- Born: July 9, 1967 (age 59) New Jersey, United States
- Education: Millersville University University of Maryland
- Occupations: Poet, professor

= James Hoch (poet) =

American poet

James Hoch (born June 9, 1967) is an American poet.

==Biography==
The son of a teacher-coach and a saleswoman, Hoch grew up in Collingswood, New Jersey, with three older siblings. Hoch studied philosophy at Millersville University and graduated from University of Maryland with an MFA in creative writing/poetry.

He has taught at Franklin and Marshall College and Lynchburg College. He now teaches in the Salameno School of Humanities and Global Studies at Ramapo College in New Jersey. Prior to teaching, Hoch worked as a dishwasher, dock worker, cook, social worker, and shepherd.

Hoch's poems have appeared in American Poetry Review, Virginia Quarterly Review, The Washington Post, Antioch, Slate, The Kenyon Review, The Gettysburg Review, Ninth Letter, Carolina Quarterly, The Virginia Quarterly Review, New England Review, Pleiades, Black Warrior Review, Gettysburg, Five Fingers, and The New Republic.

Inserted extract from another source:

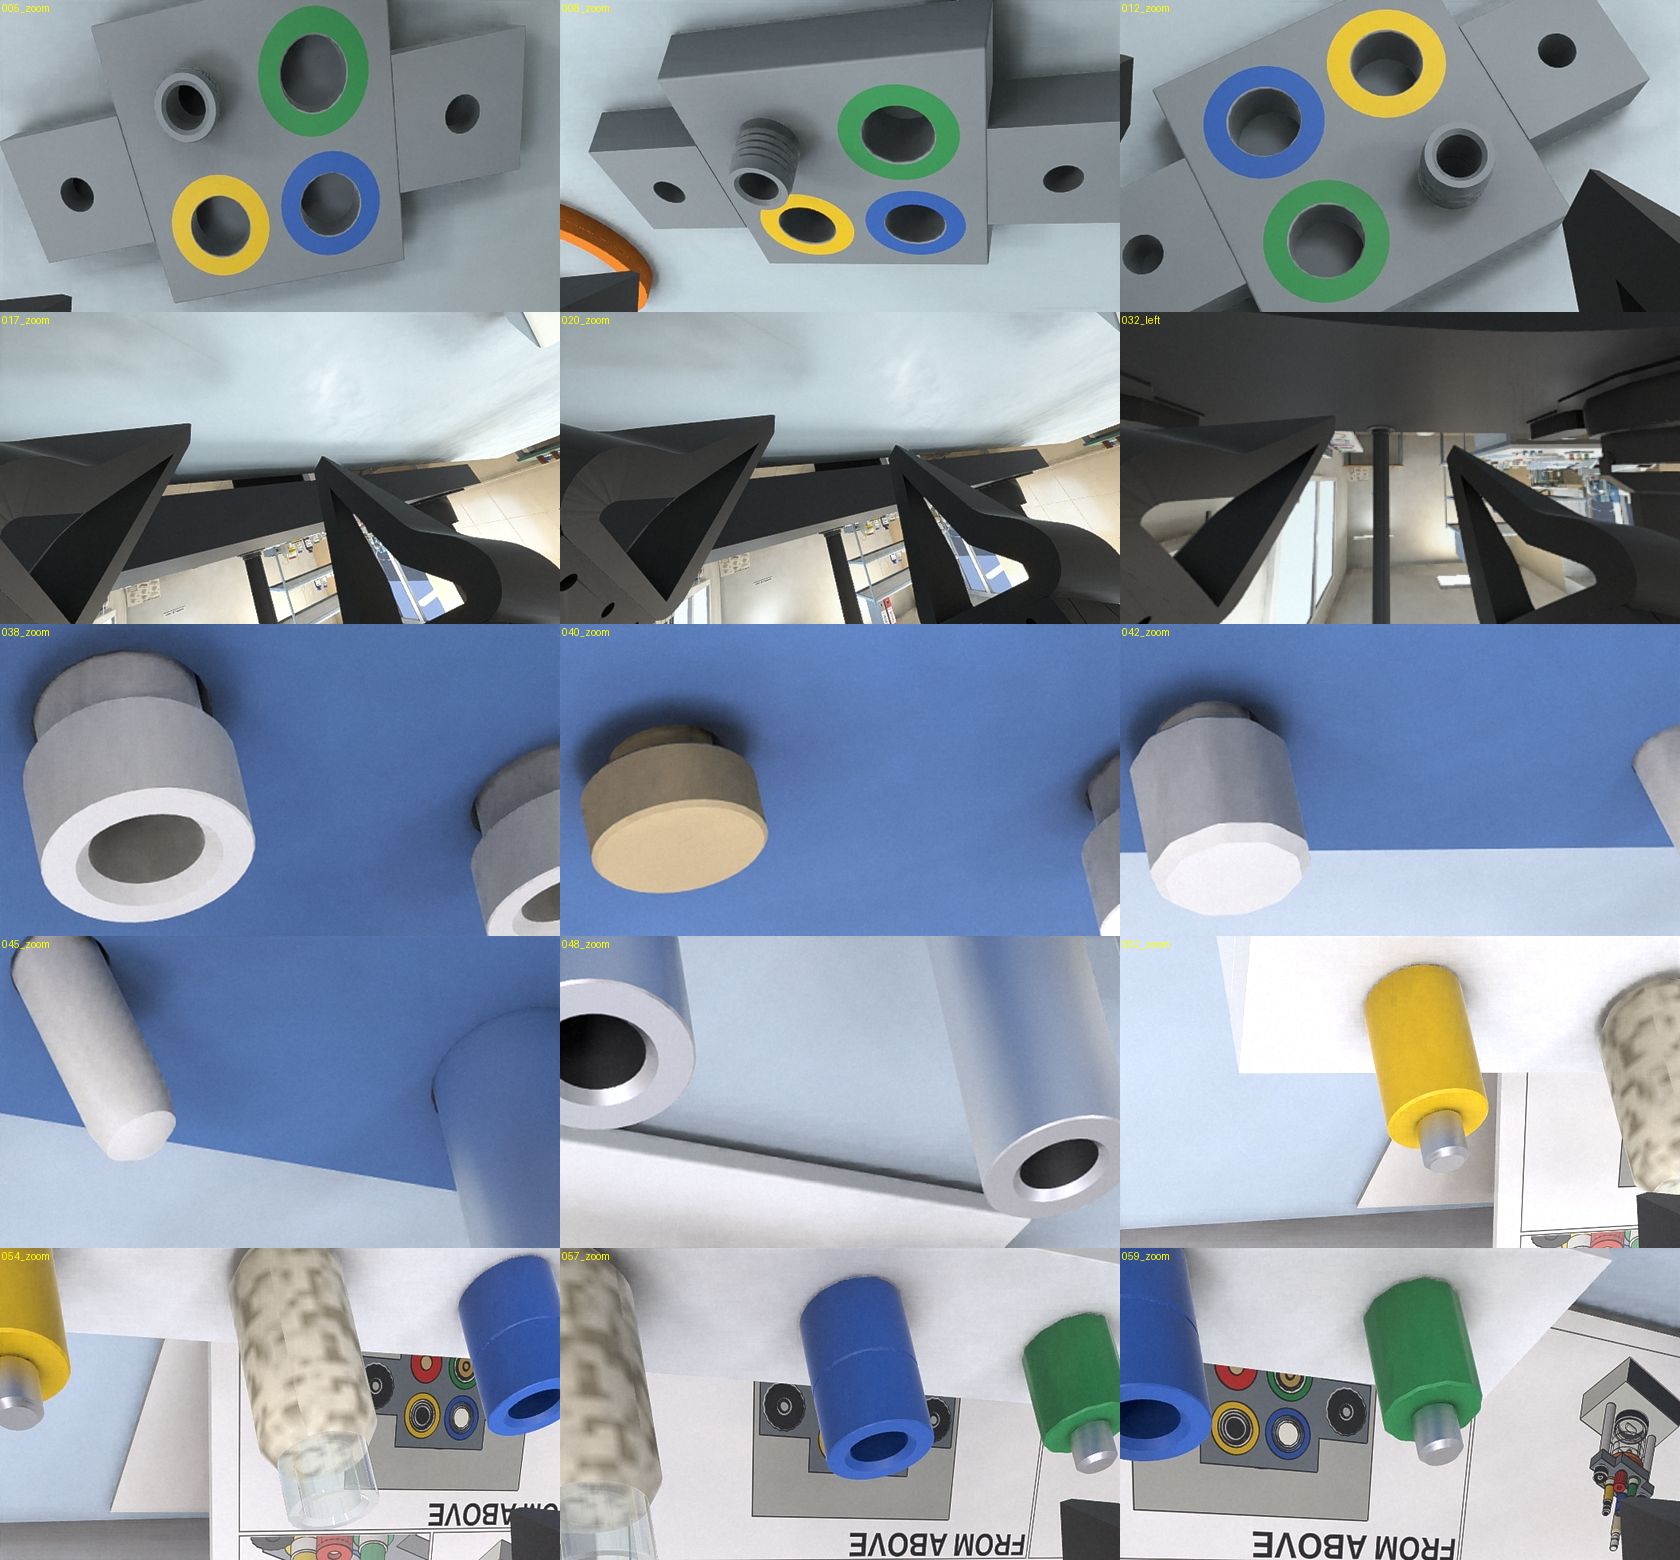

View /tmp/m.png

He was the 2008 The Frost Place Poet in residence.

== Personal life ==
Hoch has lived in Lancaster, Pennsylvania; Takoma Park, Maryland; Charlottesville, Virginia; Pittsburgh, Pennsylvania; Albuquerque, New Mexico; Collingswood, New Jersey and Nyack, New York. He now resides Garrison, NY, with his wife, younger son Owen and older son Aidan.

==Awards==
- Bread Loaf Writers' Conference fellowships
- Sewanee Writers' Conference fellowships
- Summer Literary Seminars fellowships
- Pennsylvania Council on the Arts Individual Artists Fellowship, 2002
- National Endowment for the Arts Literature Fellowship, 2007
- The Frost Place Poet in residence, 2008
- Gerald Cable Award, for A Parade of Hands

== Bibliography ==
- Last Pawn Shop in New Jersey. LSU Press. 2022. ISBN 978-0807174050.
- Radio Static. Green Linden Press. 2021. ISBN 978-1-7371625-2-0.